We all know we should check our credit reports because it gives an overview of our current and past credit accounts and informs us on our ability to obtain new credit. However, the report contains a lot of info that can be difficult to understand.
Today we’re going to break this down into a handy guide so you know exactly what you’re looking at.
Before we proceed, remember that you should check your report at least once a year to ensure all the information is correct and up to date. If it has errors or worse–you have been a victim of identity theft and someone has credit in your name—this can seriously impact your ability to obtain new credit and the interest rates charged on it.
While there are several different groups that maintain credit information, here is what a typical credit report contains:
This section includes all your basic personal/identity information and it is therefore very important for it to be accurate.

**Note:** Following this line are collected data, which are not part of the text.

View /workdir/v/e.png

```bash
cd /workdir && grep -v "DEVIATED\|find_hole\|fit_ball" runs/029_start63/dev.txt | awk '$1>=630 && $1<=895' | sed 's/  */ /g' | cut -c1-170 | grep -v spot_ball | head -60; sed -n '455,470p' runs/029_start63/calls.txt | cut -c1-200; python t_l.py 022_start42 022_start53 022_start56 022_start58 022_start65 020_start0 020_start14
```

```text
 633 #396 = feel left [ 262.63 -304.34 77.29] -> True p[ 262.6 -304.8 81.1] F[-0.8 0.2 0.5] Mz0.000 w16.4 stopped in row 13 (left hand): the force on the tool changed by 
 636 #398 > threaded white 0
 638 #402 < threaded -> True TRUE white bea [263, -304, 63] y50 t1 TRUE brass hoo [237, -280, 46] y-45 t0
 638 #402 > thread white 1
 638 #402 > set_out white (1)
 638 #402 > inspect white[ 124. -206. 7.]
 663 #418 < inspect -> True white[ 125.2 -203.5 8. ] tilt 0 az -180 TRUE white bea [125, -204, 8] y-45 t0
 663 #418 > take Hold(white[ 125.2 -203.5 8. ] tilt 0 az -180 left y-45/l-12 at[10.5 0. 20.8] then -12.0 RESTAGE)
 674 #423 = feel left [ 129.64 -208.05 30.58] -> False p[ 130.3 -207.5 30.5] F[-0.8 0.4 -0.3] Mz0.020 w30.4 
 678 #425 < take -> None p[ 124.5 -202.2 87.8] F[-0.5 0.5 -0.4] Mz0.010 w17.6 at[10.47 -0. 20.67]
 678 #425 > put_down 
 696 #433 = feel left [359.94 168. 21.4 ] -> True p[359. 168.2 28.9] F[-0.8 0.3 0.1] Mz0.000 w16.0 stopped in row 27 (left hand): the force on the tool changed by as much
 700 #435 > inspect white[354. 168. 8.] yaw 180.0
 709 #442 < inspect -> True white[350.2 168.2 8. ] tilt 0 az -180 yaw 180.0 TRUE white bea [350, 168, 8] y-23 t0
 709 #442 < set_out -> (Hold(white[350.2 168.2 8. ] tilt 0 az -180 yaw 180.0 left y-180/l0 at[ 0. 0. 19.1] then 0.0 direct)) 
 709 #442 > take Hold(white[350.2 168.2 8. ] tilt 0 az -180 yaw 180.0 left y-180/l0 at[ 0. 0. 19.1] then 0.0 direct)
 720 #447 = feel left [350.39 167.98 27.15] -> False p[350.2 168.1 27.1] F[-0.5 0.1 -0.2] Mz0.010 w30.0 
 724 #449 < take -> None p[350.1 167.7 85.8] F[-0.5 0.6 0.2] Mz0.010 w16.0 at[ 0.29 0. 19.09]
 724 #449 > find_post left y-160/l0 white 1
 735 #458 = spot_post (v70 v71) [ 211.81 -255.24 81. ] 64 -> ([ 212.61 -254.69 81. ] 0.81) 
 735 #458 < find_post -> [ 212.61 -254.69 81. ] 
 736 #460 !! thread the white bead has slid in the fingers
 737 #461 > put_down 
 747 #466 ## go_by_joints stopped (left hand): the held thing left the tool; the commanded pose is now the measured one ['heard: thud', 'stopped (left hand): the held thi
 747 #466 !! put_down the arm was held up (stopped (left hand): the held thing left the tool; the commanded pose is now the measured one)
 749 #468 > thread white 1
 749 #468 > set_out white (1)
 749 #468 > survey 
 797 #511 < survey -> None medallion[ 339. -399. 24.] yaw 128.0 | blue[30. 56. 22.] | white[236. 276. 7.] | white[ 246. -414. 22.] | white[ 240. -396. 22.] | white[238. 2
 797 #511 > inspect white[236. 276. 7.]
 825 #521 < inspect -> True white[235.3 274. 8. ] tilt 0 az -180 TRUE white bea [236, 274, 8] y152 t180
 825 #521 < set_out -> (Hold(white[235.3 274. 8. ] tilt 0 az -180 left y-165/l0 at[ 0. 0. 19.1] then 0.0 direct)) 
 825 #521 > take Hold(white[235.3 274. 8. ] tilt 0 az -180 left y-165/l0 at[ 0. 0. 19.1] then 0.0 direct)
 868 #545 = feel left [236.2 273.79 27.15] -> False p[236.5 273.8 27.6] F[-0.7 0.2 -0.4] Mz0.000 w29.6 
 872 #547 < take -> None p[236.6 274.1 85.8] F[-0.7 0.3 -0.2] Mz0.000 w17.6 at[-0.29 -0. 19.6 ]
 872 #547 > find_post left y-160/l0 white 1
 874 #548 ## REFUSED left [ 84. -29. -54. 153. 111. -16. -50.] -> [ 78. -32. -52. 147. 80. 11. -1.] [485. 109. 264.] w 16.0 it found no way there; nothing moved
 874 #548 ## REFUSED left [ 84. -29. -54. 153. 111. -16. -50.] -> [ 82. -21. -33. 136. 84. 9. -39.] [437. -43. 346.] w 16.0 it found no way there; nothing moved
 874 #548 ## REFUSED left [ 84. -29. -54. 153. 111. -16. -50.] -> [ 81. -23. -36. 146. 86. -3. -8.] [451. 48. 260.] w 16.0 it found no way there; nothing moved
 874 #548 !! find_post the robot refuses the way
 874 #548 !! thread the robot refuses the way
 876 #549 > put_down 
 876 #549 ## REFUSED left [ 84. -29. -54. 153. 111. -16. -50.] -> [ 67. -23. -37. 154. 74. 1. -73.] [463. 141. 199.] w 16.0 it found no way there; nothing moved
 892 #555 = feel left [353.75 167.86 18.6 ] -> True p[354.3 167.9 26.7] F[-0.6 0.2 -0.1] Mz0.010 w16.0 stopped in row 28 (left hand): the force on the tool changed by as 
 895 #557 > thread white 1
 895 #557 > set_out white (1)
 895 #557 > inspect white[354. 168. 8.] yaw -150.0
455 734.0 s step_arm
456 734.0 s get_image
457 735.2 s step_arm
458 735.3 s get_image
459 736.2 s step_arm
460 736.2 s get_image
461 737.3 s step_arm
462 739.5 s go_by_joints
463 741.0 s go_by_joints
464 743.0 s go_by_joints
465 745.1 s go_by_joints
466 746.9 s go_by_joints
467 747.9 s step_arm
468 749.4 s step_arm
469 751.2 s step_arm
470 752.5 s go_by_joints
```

You’ll see your name, social security, birth date, current and previous addresses, and often your employment information. Having the wrong or an outdated address on file is a fairly common error that can have a big impact because of mortgages attached to that address.
You might also find public legal records in this section, such as bankruptcies, court judgments, liens, and wage garnishments, which can also play a big role in your credit-worthiness. However, after several years they will be removed from your report.
Your Credit Accounts
This section makes up the bulk of your credit report and is an overview of all your credit accounts, including loans, credit cards, certain bill contracts, and other lines of credit. No matter where your credit is from, such as a $1,000 loan from the internet or an overdraft from the bank, it will be here.
It will also tell you which, if any, accounts have been sent to a collection agency due to default or non-payment—which will greatly impact your overall score.
This section will tell you when the account was opened and closed, the outstanding balance, the credit limit, and your payment history (including any times you were late paying).
Accounts in bad-standing are usually listed separately from well-maintained accounts. Bad accounts will almost always have a negative effect on your credit score and will be listed there if you have missed payments, defaulted, or the debt has been passed on to a collection agency.
An account might be listed here even if you are back on track, but struggled with payments in the past.
Fortunately, these ‘black marks’ will be removed after 7 years from the three main credit bureaus (Experian, Equifax, and TransUnion), and TransUnion will even list the date of removal in advance.
You will see various terms alongside your accounts that may be confusing. Let’s take a closer look at what they mean:
Charge-Off: A charged-off account is an account that was sent to a collection agency due to non- or slow-payment. Even if you eventually settled the debt it is still classed as such for 7 years to warn other lenders that you haven’t been timely with payments. Charge-off itself just means the lender has written off the debt as a loss.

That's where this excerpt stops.